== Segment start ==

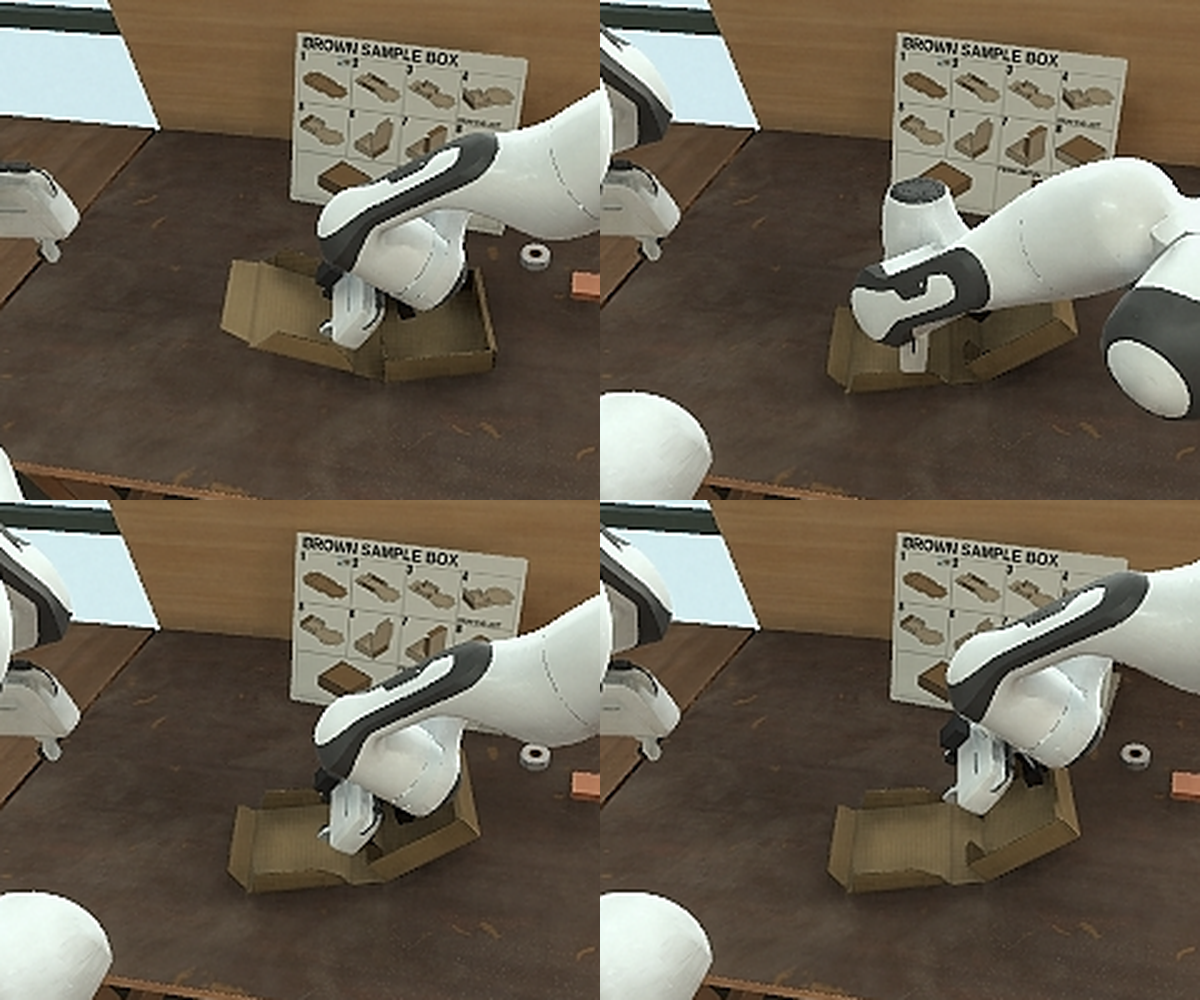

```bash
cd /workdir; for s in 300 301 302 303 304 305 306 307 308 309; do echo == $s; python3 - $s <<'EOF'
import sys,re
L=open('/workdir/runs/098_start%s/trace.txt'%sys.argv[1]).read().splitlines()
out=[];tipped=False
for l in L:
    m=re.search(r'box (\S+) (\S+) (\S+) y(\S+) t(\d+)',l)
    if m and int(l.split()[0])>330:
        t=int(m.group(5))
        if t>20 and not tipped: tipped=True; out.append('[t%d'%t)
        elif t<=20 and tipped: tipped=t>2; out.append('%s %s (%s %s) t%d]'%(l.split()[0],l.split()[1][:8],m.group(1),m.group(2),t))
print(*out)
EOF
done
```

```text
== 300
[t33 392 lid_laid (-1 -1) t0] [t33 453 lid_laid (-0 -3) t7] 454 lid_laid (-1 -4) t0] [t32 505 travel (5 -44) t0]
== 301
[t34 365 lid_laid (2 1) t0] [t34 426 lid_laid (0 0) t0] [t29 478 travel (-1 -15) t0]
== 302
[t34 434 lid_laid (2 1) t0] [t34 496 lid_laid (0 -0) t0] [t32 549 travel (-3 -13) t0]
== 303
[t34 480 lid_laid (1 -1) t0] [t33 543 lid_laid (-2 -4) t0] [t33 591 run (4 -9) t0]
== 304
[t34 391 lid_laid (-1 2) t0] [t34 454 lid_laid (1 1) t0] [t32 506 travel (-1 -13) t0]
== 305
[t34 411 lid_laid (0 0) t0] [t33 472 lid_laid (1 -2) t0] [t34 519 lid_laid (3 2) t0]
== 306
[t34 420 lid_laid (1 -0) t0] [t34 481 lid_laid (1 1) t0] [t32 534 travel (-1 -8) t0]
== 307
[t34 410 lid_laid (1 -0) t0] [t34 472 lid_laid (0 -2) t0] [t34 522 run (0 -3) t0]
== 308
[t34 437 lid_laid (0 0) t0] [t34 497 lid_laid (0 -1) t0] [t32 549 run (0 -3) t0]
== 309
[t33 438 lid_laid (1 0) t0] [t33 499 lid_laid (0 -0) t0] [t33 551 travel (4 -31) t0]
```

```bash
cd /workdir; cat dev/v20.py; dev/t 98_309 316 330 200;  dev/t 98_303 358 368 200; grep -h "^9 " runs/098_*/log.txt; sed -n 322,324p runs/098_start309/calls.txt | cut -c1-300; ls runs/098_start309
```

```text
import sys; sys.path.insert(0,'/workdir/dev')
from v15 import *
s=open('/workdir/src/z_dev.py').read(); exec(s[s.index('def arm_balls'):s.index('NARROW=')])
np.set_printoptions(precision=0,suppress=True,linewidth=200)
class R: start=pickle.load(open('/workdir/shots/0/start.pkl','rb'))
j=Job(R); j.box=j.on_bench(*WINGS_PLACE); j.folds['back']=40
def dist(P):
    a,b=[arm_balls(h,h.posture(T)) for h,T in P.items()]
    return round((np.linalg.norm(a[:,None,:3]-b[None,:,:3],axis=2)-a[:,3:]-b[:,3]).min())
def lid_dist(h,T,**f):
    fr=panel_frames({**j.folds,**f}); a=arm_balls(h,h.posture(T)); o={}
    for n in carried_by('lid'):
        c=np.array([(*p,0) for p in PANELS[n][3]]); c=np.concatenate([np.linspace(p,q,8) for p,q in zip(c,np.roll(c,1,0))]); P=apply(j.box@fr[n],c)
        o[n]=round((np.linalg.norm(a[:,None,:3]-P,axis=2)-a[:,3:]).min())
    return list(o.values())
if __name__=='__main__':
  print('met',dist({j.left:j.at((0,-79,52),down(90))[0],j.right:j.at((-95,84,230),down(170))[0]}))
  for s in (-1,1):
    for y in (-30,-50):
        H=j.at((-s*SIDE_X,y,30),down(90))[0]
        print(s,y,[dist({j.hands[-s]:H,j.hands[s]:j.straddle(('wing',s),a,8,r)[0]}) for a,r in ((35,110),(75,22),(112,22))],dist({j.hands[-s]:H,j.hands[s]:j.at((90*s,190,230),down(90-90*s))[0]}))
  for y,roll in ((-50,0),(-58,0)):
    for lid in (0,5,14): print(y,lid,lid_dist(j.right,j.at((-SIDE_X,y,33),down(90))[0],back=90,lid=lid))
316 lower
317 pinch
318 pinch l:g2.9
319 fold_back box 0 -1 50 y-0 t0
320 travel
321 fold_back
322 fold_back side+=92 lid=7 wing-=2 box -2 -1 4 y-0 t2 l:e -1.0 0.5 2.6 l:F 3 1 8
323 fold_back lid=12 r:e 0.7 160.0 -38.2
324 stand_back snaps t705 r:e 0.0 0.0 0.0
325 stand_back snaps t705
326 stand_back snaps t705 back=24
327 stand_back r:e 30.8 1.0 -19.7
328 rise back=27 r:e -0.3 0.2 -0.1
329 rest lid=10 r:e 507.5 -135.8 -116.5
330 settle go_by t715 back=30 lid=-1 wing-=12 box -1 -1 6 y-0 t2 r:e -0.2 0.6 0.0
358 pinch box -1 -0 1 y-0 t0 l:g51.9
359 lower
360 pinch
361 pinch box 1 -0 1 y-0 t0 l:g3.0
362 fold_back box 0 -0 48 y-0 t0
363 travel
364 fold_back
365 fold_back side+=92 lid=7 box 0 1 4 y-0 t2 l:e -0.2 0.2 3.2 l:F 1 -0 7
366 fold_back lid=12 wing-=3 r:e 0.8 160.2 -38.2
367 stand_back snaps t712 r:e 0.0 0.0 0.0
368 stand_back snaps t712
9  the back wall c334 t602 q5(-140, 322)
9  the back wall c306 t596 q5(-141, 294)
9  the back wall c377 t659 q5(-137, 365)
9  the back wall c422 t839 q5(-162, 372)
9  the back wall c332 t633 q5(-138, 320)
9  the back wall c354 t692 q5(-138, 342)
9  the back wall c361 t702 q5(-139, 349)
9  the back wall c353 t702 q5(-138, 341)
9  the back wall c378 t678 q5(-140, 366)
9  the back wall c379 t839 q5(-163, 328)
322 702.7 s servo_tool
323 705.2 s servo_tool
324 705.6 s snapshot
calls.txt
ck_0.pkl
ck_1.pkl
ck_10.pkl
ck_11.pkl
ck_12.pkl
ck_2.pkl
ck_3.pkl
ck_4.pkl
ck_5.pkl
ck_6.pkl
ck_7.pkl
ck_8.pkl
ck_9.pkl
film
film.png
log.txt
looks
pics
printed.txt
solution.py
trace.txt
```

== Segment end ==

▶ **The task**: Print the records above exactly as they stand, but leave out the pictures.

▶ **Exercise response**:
```bash
cd /workdir; for s in 300 301 302 303 304 305 306 307 308 309; do echo == $s; python3 - $s <<'EOF'
import sys,re
L=open('/workdir/runs/098_start%s/trace.txt'%sys.argv[1]).read().splitlines()
out=[];tipped=False
for l in L:
    m=re.search(r'box (\S+) (\S+) (\S+) y(\S+) t(\d+)',l)
    if m and int(l.split()[0])>330:
        t=int(m.group(5))
        if t>20 and not tipped: tipped=True; out.append('[t%d'%t)
        elif t<=20 and tipped: tipped=t>2; out.append('%s %s (%s %s) t%d]'%(l.split()[0],l.split()[1][:8],m.group(1),m.group(2),t))
print(*out)
EOF
done
```

```text
== 300
[t33 392 lid_laid (-1 -1) t0] [t33 453 lid_laid (-0 -3) t7] 454 lid_laid (-1 -4) t0] [t32 505 travel (5 -44) t0]
== 301
[t34 365 lid_laid (2 1) t0] [t34 426 lid_laid (0 0) t0] [t29 478 travel (-1 -15) t0]
== 302
[t34 434 lid_laid (2 1) t0] [t34 496 lid_laid (0 -0) t0] [t32 549 travel (-3 -13) t0]
== 303
[t34 480 lid_laid (1 -1) t0] [t33 543 lid_laid (-2 -4) t0] [t33 591 run (4 -9) t0]
== 304
[t34 391 lid_laid (-1 2) t0] [t34 454 lid_laid (1 1) t0] [t32 506 travel (-1 -13) t0]
== 305
[t34 411 lid_laid (0 0) t0] [t33 472 lid_laid (1 -2) t0] [t34 519 lid_laid (3 2) t0]
== 306
[t34 420 lid_laid (1 -0) t0] [t34 481 lid_laid (1 1) t0] [t32 534 travel (-1 -8) t0]
== 307
[t34 410 lid_laid (1 -0) t0] [t34 472 lid_laid (0 -2) t0] [t34 522 run (0 -3) t0]
== 308
[t34 437 lid_laid (0 0) t0] [t34 497 lid_laid (0 -1) t0] [t32 549 run (0 -3) t0]
== 309
[t33 438 lid_laid (1 0) t0] [t33 499 lid_laid (0 -0) t0] [t33 551 travel (4 -31) t0]
```

```bash
cd /workdir; cat dev/v20.py; dev/t 98_309 316 330 200;  dev/t 98_303 358 368 200; grep -h "^9 " runs/098_*/log.txt; sed -n 322,324p runs/098_start309/calls.txt | cut -c1-300; ls runs/098_start309
```

```text
import sys; sys.path.insert(0,'/workdir/dev')
from v15 import *
s=open('/workdir/src/z_dev.py').read(); exec(s[s.index('def arm_balls'):s.index('NARROW=')])
np.set_printoptions(precision=0,suppress=True,linewidth=200)
class R: start=pickle.load(open('/workdir/shots/0/start.pkl','rb'))
j=Job(R); j.box=j.on_bench(*WINGS_PLACE); j.folds['back']=40
def dist(P):
    a,b=[arm_balls(h,h.posture(T)) for h,T in P.items()]
    return round((np.linalg.norm(a[:,None,:3]-b[None,:,:3],axis=2)-a[:,3:]-b[:,3]).min())
def lid_dist(h,T,**f):
    fr=panel_frames({**j.folds,**f}); a=arm_balls(h,h.posture(T)); o={}
    for n in carried_by('lid'):
        c=np.array([(*p,0) for p in PANELS[n][3]]); c=np.concatenate([np.linspace(p,q,8) for p,q in zip(c,np.roll(c,1,0))]); P=apply(j.box@fr[n],c)
        o[n]=round((np.linalg.norm(a[:,None,:3]-P,axis=2)-a[:,3:]).min())
    return list(o.values())
if __name__=='__main__':
  print('met',dist({j.left:j.at((0,-79,52),down(90))[0],j.right:j.at((-95,84,230),down(170))[0]}))
  for s in (-1,1):
    for y in (-30,-50):
        H=j.at((-s*SIDE_X,y,30),down(90))[0]
        print(s,y,[dist({j.hands[-s]:H,j.hands[s]:j.straddle(('wing',s),a,8,r)[0]}) for a,r in ((35,110),(75,22),(112,22))],dist({j.hands[-s]:H,j.hands[s]:j.at((90*s,190,230),down(90-90*s))[0]}))
  for y,roll in ((-50,0),(-58,0)):
    for lid in (0,5,14): print(y,lid,lid_dist(j.right,j.at((-SIDE_X,y,33),down(90))[0],back=90,lid=lid))
316 lower
317 pinch
318 pinch l:g2.9
319 fold_back box 0 -1 50 y-0 t0
320 travel
321 fold_back
322 fold_back side+=92 lid=7 wing-=2 box -2 -1 4 y-0 t2 l:e -1.0 0.5 2.6 l:F 3 1 8
323 fold_back lid=12 r:e 0.7 160.0 -38.2
324 stand_back snaps t705 r:e 0.0 0.0 0.0
325 stand_back snaps t705
326 stand_back snaps t705 back=24
327 stand_back r:e 30.8 1.0 -19.7
328 rise back=27 r:e -0.3 0.2 -0.1
329 rest lid=10 r:e 507.5 -135.8 -116.5
330 settle go_by t715 back=30 lid=-1 wing-=12 box -1 -1 6 y-0 t2 r:e -0.2 0.6 0.0
358 pinch box -1 -0 1 y-0 t0 l:g51.9
359 lower
360 pinch
361 pinch box 1 -0 1 y-0 t0 l:g3.0
362 fold_back box 0 -0 48 y-0 t0
363 travel
364 fold_back
365 fold_back side+=92 lid=7 box 0 1 4 y-0 t2 l:e -0.2 0.2 3.2 l:F 1 -0 7
366 fold_back lid=12 wing-=3 r:e 0.8 160.2 -38.2
367 stand_back snaps t712 r:e 0.0 0.0 0.0
368 stand_back snaps t712
9  the back wall c334 t602 q5(-140, 322)
9  the back wall c306 t596 q5(-141, 294)
9  the back wall c377 t659 q5(-137, 365)
9  the back wall c422 t839 q5(-162, 372)
9  the back wall c332 t633 q5(-138, 320)
9  the back wall c354 t692 q5(-138, 342)
9  the back wall c361 t702 q5(-139, 349)
9  the back wall c353 t702 q5(-138, 341)
9  the back wall c378 t678 q5(-140, 366)
9  the back wall c379 t839 q5(-163, 328)
322 702.7 s servo_tool
323 705.2 s servo_tool
324 705.6 s snapshot
calls.txt
ck_0.pkl
ck_1.pkl
ck_10.pkl
ck_11.pkl
ck_12.pkl
ck_2.pkl
ck_3.pkl
ck_4.pkl
ck_5.pkl
ck_6.pkl
ck_7.pkl
ck_8.pkl
ck_9.pkl
film
film.png
log.txt
looks
pics
printed.txt
solution.py
trace.txt
```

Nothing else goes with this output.